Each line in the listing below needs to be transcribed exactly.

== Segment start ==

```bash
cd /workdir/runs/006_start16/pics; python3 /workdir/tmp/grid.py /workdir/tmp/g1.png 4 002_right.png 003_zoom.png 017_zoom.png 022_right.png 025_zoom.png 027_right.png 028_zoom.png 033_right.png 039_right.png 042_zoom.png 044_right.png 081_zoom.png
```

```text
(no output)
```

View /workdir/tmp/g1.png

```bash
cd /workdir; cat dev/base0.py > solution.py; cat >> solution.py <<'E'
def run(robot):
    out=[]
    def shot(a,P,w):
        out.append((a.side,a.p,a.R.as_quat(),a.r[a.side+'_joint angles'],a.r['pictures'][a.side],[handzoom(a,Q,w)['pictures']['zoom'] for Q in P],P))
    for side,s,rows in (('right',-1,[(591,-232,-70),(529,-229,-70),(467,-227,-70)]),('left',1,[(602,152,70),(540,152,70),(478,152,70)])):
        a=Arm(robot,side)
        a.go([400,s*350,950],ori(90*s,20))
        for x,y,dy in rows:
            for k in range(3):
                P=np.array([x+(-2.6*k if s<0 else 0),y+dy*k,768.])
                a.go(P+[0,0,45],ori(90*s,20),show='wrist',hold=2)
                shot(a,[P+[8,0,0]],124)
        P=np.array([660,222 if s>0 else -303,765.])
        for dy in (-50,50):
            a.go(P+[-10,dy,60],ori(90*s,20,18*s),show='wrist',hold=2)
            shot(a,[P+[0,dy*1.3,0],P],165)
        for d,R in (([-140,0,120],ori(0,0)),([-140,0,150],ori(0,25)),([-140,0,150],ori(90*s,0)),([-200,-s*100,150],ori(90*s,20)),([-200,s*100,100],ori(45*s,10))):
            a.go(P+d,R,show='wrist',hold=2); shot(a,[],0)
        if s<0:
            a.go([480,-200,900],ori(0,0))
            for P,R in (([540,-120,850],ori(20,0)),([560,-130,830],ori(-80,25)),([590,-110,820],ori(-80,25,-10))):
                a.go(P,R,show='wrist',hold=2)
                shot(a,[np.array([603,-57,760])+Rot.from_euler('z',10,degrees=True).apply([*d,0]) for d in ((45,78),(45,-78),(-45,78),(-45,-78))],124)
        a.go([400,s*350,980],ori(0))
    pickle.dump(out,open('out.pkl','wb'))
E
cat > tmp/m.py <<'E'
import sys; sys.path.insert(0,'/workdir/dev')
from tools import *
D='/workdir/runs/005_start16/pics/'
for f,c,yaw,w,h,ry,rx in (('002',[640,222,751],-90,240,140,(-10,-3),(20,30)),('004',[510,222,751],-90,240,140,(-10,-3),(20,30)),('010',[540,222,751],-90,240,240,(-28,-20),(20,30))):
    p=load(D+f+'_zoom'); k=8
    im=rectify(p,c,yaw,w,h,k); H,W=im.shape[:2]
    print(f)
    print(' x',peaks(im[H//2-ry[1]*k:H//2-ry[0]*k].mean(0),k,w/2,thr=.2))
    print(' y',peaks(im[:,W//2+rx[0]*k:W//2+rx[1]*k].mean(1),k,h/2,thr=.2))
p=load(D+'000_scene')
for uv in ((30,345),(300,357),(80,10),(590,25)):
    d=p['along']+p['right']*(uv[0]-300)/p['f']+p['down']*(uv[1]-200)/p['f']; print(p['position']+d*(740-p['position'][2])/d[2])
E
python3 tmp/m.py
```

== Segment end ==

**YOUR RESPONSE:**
```bash
cd /workdir/runs/006_start16/pics; python3 /workdir/tmp/grid.py /workdir/tmp/g1.png 4 002_right.png 003_zoom.png 017_zoom.png 022_right.png 025_zoom.png 027_right.png 028_zoom.png 033_right.png 039_right.png 042_zoom.png 044_right.png 081_zoom.png
```

```text
(no output)
```

View /workdir/tmp/g1.png

```bash
cd /workdir; cat dev/base0.py > solution.py; cat >> solution.py <<'E'
def run(robot):
    out=[]
    def shot(a,P,w):
        out.append((a.side,a.p,a.R.as_quat(),a.r[a.side+'_joint angles'],a.r['pictures'][a.side],[handzoom(a,Q,w)['pictures']['zoom'] for Q in P],P))
    for side,s,rows in (('right',-1,[(591,-232,-70),(529,-229,-70),(467,-227,-70)]),('left',1,[(602,152,70),(540,152,70),(478,152,70)])):
        a=Arm(robot,side)
        a.go([400,s*350,950],ori(90*s,20))
        for x,y,dy in rows:
            for k in range(3):
                P=np.array([x+(-2.6*k if s<0 else 0),y+dy*k,768.])
                a.go(P+[0,0,45],ori(90*s,20),show='wrist',hold=2)
                shot(a,[P+[8,0,0]],124)
        P=np.array([660,222 if s>0 else -303,765.])
        for dy in (-50,50):
            a.go(P+[-10,dy,60],ori(90*s,20,18*s),show='wrist',hold=2)
            shot(a,[P+[0,dy*1.3,0],P],165)
        for d,R in (([-140,0,120],ori(0,0)),([-140,0,150],ori(0,25)),([-140,0,150],ori(90*s,0)),([-200,-s*100,150],ori(90*s,20)),([-200,s*100,100],ori(45*s,10))):
            a.go(P+d,R,show='wrist',hold=2); shot(a,[],0)
        if s<0:
            a.go([480,-200,900],ori(0,0))
            for P,R in (([540,-120,850],ori(20,0)),([560,-130,830],ori(-80,25)),([590,-110,820],ori(-80,25,-10))):
                a.go(P,R,show='wrist',hold=2)
                shot(a,[np.array([603,-57,760])+Rot.from_euler('z',10,degrees=True).apply([*d,0]) for d in ((45,78),(45,-78),(-45,78),(-45,-78))],124)
        a.go([400,s*350,980],ori(0))
    pickle.dump(out,open('out.pkl','wb'))
E
cat > tmp/m.py <<'E'
import sys; sys.path.insert(0,'/workdir/dev')
from tools import *
D='/workdir/runs/005_start16/pics/'
for f,c,yaw,w,h,ry,rx in (('002',[640,222,751],-90,240,140,(-10,-3),(20,30)),('004',[510,222,751],-90,240,140,(-10,-3),(20,30)),('010',[540,222,751],-90,240,240,(-28,-20),(20,30))):
    p=load(D+f+'_zoom'); k=8
    im=rectify(p,c,yaw,w,h,k); H,W=im.shape[:2]
    print(f)
    print(' x',peaks(im[H//2-ry[1]*k:H//2-ry[0]*k].mean(0),k,w/2,thr=.2))
    print(' y',peaks(im[:,W//2+rx[0]*k:W//2+rx[1]*k].mean(1),k,h/2,thr=.2))
p=load(D+'000_scene')
for uv in ((30,345),(300,357),(80,10),(590,25)):
    d=p['along']+p['right']*(uv[0]-300)/p['f']+p['down']*(uv[1]-200)/p['f']; print(p['position']+d*(740-p['position'][2])/d[2])
E
python3 tmp/m.py
```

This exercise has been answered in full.